Our goal with News Feed is always to show each individual the most relevant blend of stories that maximizes engagement and interest.

There have been recent claims suggesting that our News Feed algorithm suppresses organic distribution of posts in favor of paid posts in order to increase our revenue. This is not true. We want to clear up any misconceptions by explaining how the News Feed algorithm works.

First, in aggregate, engagement – likes, comments, shares – has gone up for most people who have turned the Follow feature on. In fact, overall engagement on posts from people with followers has gone up 34% year over year.

Second, a few data points should not be taken as representative of what actually is happening overall. There are numerous factors that may affect distribution, including quality and number of posts.

News Feed shows the most relevant stories from your friends, people you follow and Pages you are connected to.

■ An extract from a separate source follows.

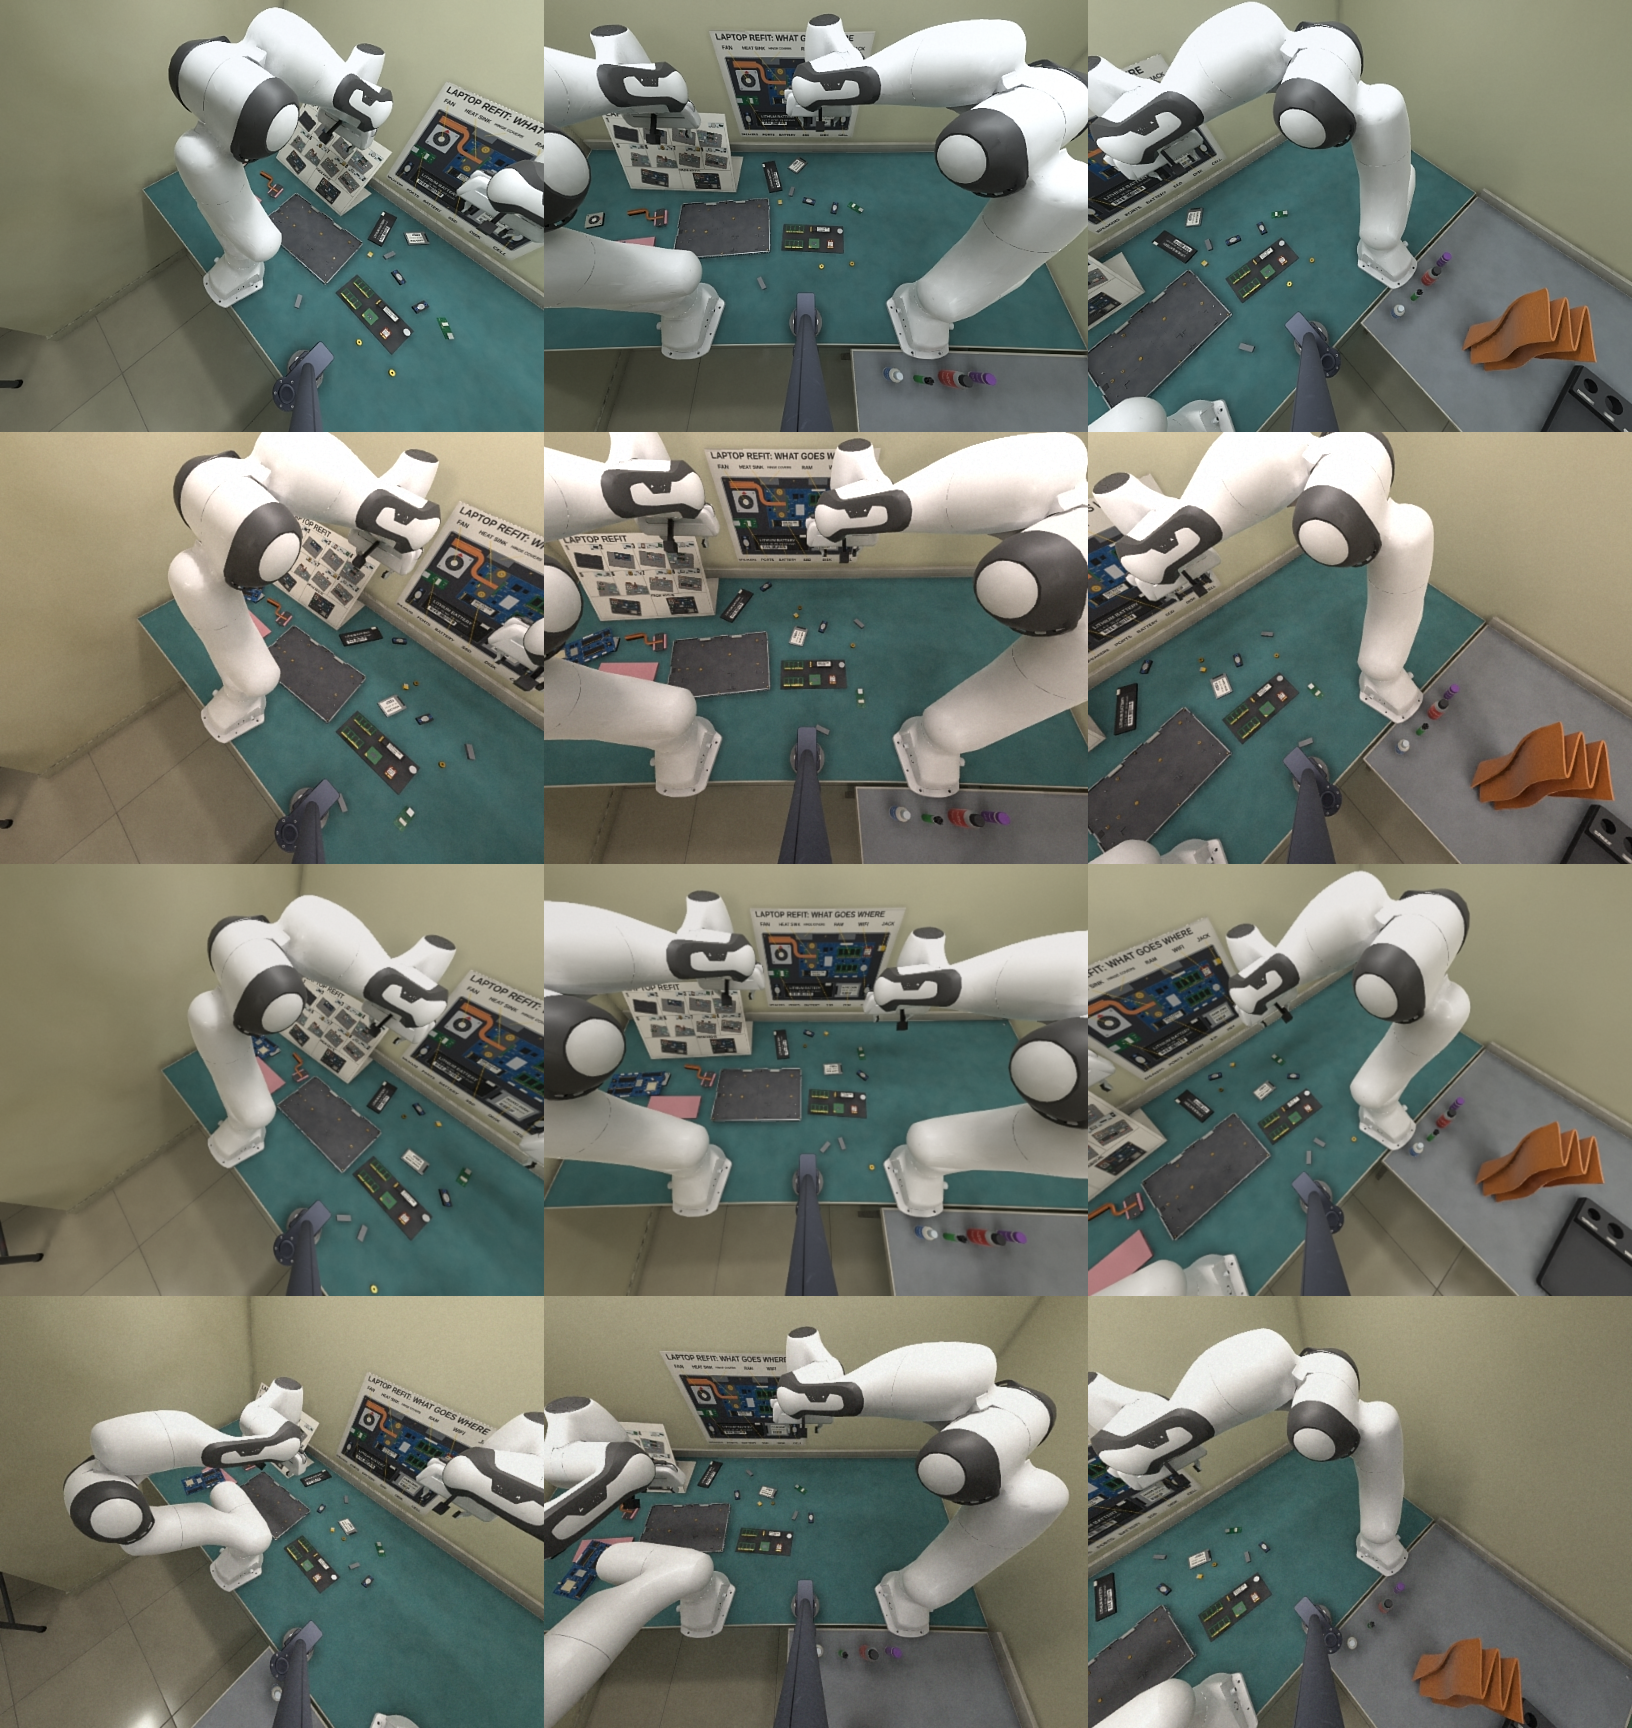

In fact, the News Feed algorithm is separate from the advertising algorithm in that we don't replace the most engaging posts in News Feed with sponsored ones.

Some other points for context:

The argument here is based on a few anecdotes of one post from one year to a totally different post from another year.
- This is an apples-to-oranges comparison; you can’t compare engagement rates on two different posts year over year.

These anecdotes are taken as representative of what is happening overall.
- In fact, the opposite is happening overall – engagement has gone up 34% on posts from people who have more than 10,000 followers.

In the fall we made a quality adjustment to the News Feed algorithm to reduce negative feedback on stories from people. This meant that some Pages saw a drop in reach on their less engaging posts. Overall, Pages saw no impact to their median reach. In fact, data show that people engaged with more content in News Feed as the quality of the content they saw improved.

For early adopters of Follow, we do see instances where their follower numbers have gone up but their engagement has gone down from a year ago.
- When we first launched Follow, the press coverage combined with our marketing efforts drove large adoption. A lot of users started following public figures who had turned on Follow.
- Over time, some of those users engaged less with those figures, and so we started showing fewer stories from those figures to users who didn't engage as much with their stories.
- The News Feed changes we made in the fall to focus on higher quality stories may have also decreased the distribution for less engaging stories from public figures.

In the past six months, however, we have introduced changes to solve the above instance – the goal being to promote more content from public figures. These include organic units in NF such as "most shared on <publisher>," "most shared about <topic>," and redesigned feed stories for link shares that feature larger images and longer descriptions. Our index of partners has already seen a significant increase in traffic (35%) due to the introduction of these units.

We are constantly working to improve people’s experience with News Feed, and changes like the above we think will surface more of the right posts to the right people.